El acuerdo 068 del periodo de sesiones 2023-2024, impulsado por el Sindicato de Trabajadores del Congreso de la República (SITRACON), fue aceptado por Soto y sus vicepresidentes, asignando un aguinaldo navideño de S/ 1.700 en tarjetas electrónicas de consumo para diciembre. Esta medida implica un desembolso adicional estimado en S/59.500 para el próximo año.
La Dirección General de Administración, liderada por la excongresista Marisol Espinoza, se encargará de la adquisición y distribución de estas tarjetas. Además, se autorizó un aguinaldo por Navidad para la División de Seguridad del Parlamento supervisada por la Policía Nacional del Perú (PNP).

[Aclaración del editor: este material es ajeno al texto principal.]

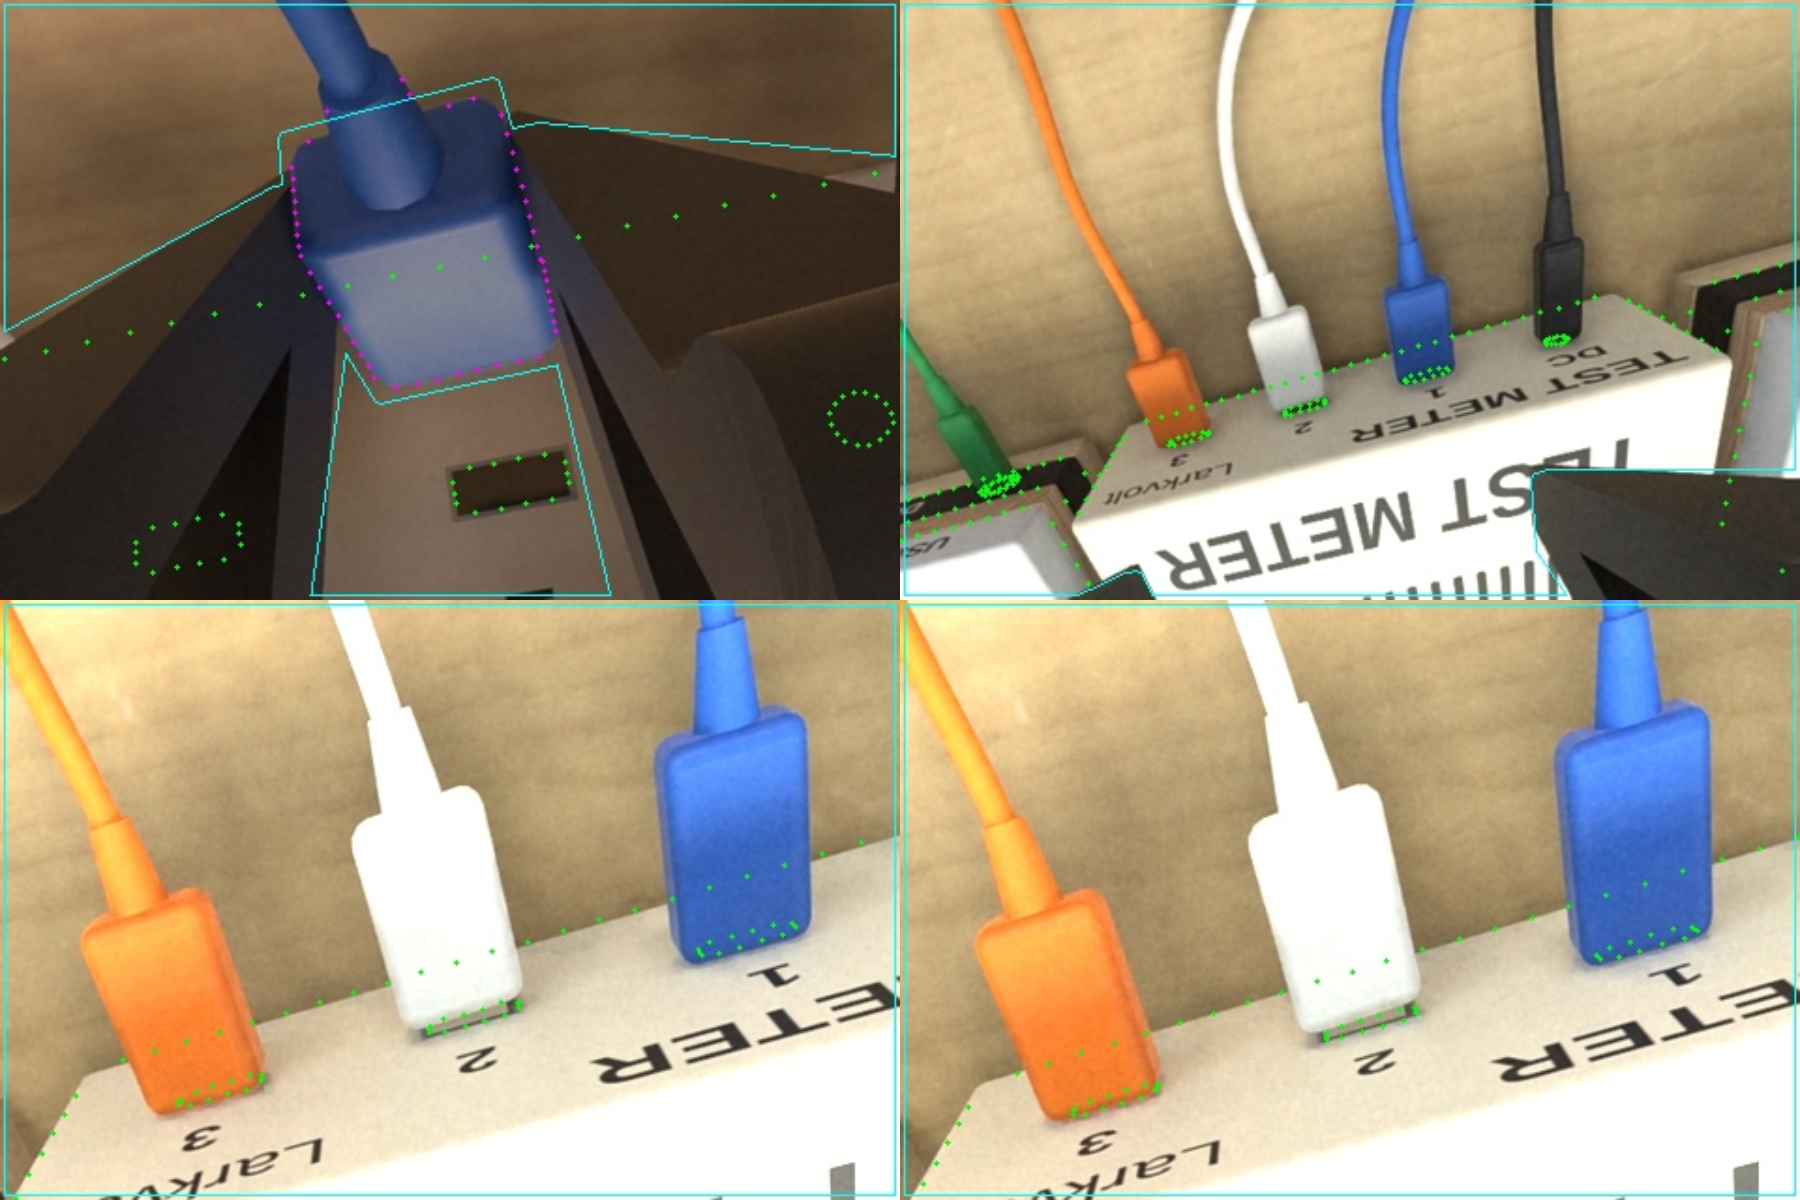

Esta serie de gastos se suma a otros controvertidos desembolsos realizados a lo largo del año, incluyendo la adquisición e instalación de equipos de alta definición para el canal del Congreso y la contratación de pólizas de seguro. Las críticas se centran en el manejo de los fondos públicos y la priorización de gastos en un momento en que el país requiere una administración más eficiente y transparente de sus recursos.